Eric and Somers had had a delayed release because on the Wednesday night before our de-mob we all got drunk in Chicester and they had jump-started a jeep belonging to some MP’s and gone for a joy ride. A true desert style exploit, which drew the inevitable twenty-eight days inside. Actually they had started their high jinks the evening we arrived at Tidworth. Fresh off the boat train we had lined up for a meal when a depot lance corporal had walked straight to the head of the queue. Now in the Battalion corporals lined up with their sections but could eat separately at a reserved table if they wished.  Somers therefore grabbed the unfortunate with a bear-like growl of  ‘Behind me Jack!’ Hartshorn did the same, a chain reaction started and the depot lance-jack went backwards past some six hundred of us finishing up behind the baggage party itself.  Our regimental corporals in the queue laughed and joinied in the joke.

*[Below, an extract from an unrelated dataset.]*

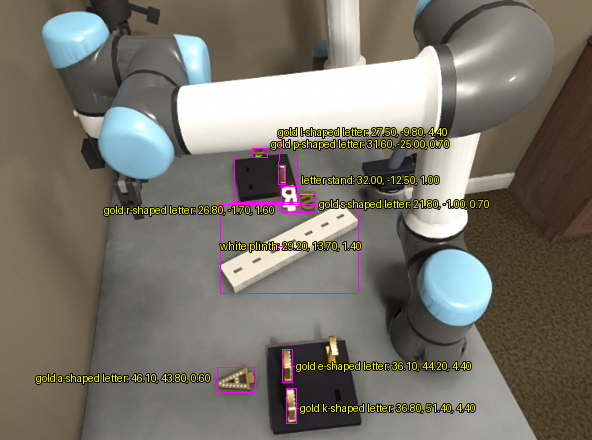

By now even for an English spring the weather was bitterly cold and wet. My father had suffered a business reversal and was trying to get a new partnership with a mysterious grower ‘The Major’ up and running in the black. He and I sat on a bench in St James’s Park one afternoon and he explained that he had got me a job with a friend of his as a junior cashier. The wage was about three times the then adult basic wage, some seven pounds ten shillings a week after deductions. The unwritten rule of the market cashiers was that on cashing up anything over the necessary balance was theirs, but anything short was the firm’s worry. There was so much fiddling, and they never counted the bottom note. It was hard to find a poor cashier, and  given my total lack of qualifications, it was in fact an offer of a good situation.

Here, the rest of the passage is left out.